Access as human fit conceptualisation (reproduced from Voorhees et al, 2021, BJGP, https://doi.org/10.3399/BJGP.2021.0375, under Creative Commons Attribution License).
Whether and how these dimensions fit together represent people’s experiences of accessing and providing care. All dimensions are mediated in contextually specific and dynamic ways by broader societal factors for patients and by the system factors for staff (while also recognising that staff are patients and members of society too). By better connecting the dimensions at each stage of the healthcare access process, patients and staff can work together to move towards greater fit. While understanding that this process is frequently not linear,13 the application of this understanding of access complements existing theory around patient experience14 to refine improving access as improving human fit.

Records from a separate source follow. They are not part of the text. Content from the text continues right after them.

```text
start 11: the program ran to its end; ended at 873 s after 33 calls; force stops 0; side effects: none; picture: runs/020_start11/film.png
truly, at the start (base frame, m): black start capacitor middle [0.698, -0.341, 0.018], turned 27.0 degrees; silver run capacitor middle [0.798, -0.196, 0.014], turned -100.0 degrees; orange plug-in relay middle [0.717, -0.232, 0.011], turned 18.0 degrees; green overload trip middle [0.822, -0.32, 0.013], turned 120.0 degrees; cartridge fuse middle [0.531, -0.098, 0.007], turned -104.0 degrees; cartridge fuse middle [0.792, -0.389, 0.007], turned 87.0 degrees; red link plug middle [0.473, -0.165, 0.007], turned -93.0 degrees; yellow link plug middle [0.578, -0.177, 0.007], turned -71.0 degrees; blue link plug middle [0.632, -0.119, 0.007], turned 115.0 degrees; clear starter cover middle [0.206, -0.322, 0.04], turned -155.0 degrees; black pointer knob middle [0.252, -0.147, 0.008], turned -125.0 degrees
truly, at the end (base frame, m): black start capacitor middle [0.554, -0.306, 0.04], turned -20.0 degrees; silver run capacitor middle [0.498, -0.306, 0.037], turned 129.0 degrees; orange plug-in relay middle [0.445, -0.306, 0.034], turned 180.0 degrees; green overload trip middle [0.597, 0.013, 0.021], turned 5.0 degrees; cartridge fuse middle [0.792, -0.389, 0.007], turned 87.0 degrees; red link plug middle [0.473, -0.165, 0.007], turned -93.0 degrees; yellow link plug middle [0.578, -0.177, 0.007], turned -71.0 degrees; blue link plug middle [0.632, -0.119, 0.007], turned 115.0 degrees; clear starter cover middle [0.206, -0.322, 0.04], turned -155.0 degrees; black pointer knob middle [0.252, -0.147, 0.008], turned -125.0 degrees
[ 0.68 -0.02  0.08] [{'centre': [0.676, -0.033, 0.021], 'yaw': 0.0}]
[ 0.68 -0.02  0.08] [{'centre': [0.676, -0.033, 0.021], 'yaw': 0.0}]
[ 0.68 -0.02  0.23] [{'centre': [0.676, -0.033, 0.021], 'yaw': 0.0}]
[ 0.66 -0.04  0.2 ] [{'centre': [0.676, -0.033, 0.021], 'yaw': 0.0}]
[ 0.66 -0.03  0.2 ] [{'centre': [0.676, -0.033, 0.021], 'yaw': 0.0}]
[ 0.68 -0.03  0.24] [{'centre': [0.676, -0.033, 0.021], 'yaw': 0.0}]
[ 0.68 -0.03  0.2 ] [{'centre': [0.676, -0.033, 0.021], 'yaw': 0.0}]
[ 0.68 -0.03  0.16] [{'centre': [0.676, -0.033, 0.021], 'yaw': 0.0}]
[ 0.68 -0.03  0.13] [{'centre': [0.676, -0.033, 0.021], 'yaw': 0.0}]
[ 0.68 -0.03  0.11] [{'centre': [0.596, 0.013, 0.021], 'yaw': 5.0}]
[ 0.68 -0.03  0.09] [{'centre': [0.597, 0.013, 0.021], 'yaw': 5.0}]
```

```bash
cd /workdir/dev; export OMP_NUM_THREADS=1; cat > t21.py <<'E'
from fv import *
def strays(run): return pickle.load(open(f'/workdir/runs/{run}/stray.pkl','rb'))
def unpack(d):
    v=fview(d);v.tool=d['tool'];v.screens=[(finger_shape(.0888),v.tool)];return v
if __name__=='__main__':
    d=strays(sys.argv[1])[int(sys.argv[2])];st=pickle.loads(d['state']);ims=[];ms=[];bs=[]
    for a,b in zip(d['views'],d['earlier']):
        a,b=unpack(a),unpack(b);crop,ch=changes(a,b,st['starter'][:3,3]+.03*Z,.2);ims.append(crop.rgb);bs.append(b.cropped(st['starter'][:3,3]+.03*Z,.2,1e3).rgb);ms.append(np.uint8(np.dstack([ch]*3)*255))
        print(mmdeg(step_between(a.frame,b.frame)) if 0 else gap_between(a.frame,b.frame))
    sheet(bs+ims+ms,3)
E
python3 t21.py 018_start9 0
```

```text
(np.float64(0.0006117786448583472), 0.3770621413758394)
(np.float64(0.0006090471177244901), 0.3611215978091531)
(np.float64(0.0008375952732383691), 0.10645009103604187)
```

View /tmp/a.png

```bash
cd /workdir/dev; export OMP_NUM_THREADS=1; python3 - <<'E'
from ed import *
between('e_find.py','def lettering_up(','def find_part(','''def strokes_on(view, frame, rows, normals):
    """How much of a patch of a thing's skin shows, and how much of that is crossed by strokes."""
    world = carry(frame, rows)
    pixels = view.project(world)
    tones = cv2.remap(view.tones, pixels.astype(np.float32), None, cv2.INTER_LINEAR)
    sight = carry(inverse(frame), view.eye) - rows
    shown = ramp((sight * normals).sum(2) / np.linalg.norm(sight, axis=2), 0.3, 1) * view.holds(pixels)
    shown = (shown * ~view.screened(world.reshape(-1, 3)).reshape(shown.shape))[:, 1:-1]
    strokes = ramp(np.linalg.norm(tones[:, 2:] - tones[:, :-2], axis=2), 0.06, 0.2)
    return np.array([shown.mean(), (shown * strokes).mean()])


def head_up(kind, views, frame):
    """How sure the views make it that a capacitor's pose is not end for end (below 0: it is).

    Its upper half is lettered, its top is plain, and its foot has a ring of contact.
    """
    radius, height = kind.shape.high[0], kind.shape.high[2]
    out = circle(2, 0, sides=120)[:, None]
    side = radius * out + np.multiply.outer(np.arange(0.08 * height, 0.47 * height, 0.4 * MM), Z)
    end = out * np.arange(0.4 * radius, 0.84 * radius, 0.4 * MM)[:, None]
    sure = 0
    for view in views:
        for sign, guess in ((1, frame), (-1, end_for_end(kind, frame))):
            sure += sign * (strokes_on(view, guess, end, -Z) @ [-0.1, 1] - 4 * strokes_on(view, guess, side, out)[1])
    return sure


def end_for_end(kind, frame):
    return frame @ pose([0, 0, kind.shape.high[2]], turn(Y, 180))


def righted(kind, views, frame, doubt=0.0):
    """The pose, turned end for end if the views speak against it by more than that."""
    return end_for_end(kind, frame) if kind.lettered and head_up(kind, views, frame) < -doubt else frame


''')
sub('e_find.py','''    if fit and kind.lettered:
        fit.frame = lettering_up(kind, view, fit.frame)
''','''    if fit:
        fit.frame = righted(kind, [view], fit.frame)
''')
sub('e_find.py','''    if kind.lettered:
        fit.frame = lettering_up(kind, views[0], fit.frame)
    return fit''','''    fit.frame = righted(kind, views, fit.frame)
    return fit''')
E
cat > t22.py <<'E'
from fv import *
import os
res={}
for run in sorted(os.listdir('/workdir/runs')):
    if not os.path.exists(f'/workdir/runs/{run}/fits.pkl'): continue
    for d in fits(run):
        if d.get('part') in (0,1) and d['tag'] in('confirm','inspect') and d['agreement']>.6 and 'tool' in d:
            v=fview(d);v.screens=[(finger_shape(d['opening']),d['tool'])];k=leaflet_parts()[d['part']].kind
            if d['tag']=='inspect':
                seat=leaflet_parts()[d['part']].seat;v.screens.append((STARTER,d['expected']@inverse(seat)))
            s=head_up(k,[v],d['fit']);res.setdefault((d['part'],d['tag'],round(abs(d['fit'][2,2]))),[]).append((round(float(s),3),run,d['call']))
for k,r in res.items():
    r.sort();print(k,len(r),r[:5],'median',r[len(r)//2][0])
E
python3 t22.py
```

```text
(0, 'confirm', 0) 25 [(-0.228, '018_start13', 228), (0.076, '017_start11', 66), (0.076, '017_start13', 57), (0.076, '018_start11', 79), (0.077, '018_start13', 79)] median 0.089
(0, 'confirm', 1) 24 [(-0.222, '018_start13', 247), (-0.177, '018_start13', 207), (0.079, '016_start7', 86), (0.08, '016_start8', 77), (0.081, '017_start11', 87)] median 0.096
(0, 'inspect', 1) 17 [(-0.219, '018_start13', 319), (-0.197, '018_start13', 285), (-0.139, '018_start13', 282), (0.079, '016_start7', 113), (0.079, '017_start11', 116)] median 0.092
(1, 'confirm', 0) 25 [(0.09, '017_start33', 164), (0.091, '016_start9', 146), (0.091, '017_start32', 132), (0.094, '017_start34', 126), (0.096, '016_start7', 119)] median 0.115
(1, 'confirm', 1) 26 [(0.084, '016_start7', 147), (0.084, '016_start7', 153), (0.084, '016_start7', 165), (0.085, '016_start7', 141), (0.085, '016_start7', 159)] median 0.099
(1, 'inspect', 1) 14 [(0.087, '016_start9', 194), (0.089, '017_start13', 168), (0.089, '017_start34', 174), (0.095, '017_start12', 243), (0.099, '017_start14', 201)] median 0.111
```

The aim of this paper is to explore the impact of the pandemic on general practice access in the English NHS, from the perspectives of patients and staff, during initial phases of recovery.
Methods
Study design and setting
This paper focuses on a qualitative work package of a larger 26-month mixed methods study (May 2021—June 2023), which took place in two local authority areas in Northwest England. It is important to set the context in which the data was collected. During the first UK ‘lockdown’ in March 2020, general practices were advised to shift to remote consultations unless there was an urgent need for a face-to-face appointment.2 In December 2021, national plan B measures were introduced in response to rapid transmission, including compulsory face coverings in certain public venues and work from home guidance. These were relaxed early in 2022, along with the duty to self-isolate. This phase of the pandemic saw the announcement of Living with COVID-19 guidance in England, with no further free universal symptomatic and asymptomatic public testing.15 This included an end to social distancing in general practices (as part of the ‘stepping down’ rules),16 but these changes took place in a context of increased and sustained demand for general practice services, workforce pressures and the ongoing involvement of many practices in vaccine delivery.17
Patient and public involvement
The research project used a community-based participatory approach,18 19 characterised by close working with a Community-Based Research Team comprising general practitioners (GPs), patients, carers, voluntary sector providers, commissioners and other local stakeholders drawn from the local context where the study took place. This 12-member team, established during the preceding project,11 was actively involved in shaping the focus and approach of the current study and provided invaluable knowledge about the local health and care context. The team met 19 times during the research. Members informed decisions regarding the recruitment of general practice sites and supported the facilitation of focus groups, observations and data analysis. Members of the team have contributed to the dissemination of the findings from the study locally and nationally via events and educational sessions for the public and local general practice staff and a presentation at the Royal College for General Practitioners Annual Conference, which was co-presented.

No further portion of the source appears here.